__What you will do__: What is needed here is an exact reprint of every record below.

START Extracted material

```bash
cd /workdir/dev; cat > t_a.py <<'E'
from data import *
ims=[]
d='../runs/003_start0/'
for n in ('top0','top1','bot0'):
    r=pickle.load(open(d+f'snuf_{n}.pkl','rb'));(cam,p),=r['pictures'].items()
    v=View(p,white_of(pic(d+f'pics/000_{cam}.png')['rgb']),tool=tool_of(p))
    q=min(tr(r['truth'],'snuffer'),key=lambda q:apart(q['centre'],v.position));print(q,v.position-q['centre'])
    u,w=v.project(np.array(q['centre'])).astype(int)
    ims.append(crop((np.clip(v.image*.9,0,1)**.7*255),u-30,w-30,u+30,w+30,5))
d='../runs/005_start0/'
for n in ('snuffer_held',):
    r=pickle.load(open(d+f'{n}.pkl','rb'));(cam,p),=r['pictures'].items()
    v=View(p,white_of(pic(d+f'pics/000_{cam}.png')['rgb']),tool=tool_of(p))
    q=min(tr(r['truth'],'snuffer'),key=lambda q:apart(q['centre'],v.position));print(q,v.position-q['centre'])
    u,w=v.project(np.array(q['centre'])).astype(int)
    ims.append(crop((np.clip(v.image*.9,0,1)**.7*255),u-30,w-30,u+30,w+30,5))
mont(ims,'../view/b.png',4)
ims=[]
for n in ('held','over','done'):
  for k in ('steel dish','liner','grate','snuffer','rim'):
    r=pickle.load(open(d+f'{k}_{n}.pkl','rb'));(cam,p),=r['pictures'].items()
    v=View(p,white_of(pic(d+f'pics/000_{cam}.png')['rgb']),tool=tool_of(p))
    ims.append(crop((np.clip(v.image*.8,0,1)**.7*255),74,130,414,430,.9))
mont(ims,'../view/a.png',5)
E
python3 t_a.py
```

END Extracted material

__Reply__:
```bash
cd /workdir/dev; cat > t_a.py <<'E'
from data import *
ims=[]
d='../runs/003_start0/'
for n in ('top0','top1','bot0'):
    r=pickle.load(open(d+f'snuf_{n}.pkl','rb'));(cam,p),=r['pictures'].items()
    v=View(p,white_of(pic(d+f'pics/000_{cam}.png')['rgb']),tool=tool_of(p))
    q=min(tr(r['truth'],'snuffer'),key=lambda q:apart(q['centre'],v.position));print(q,v.position-q['centre'])
    u,w=v.project(np.array(q['centre'])).astype(int)
    ims.append(crop((np.clip(v.image*.9,0,1)**.7*255),u-30,w-30,u+30,w+30,5))
d='../runs/005_start0/'
for n in ('snuffer_held',):
    r=pickle.load(open(d+f'{n}.pkl','rb'));(cam,p),=r['pictures'].items()
    v=View(p,white_of(pic(d+f'pics/000_{cam}.png')['rgb']),tool=tool_of(p))
    q=min(tr(r['truth'],'snuffer'),key=lambda q:apart(q['centre'],v.position));print(q,v.position-q['centre'])
    u,w=v.project(np.array(q['centre'])).astype(int)
    ims.append(crop((np.clip(v.image*.9,0,1)**.7*255),u-30,w-30,u+30,w+30,5))
mont(ims,'../view/b.png',4)
ims=[]
for n in ('held','over','done'):
  for k in ('steel dish','liner','grate','snuffer','rim'):
    r=pickle.load(open(d+f'{k}_{n}.pkl','rb'));(cam,p),=r['pictures'].items()
    v=View(p,white_of(pic(d+f'pics/000_{cam}.png')['rgb']),tool=tool_of(p))
    ims.append(crop((np.clip(v.image*.8,0,1)**.7*255),74,130,414,430,.9))
mont(ims,'../view/a.png',5)
E
python3 t_a.py
```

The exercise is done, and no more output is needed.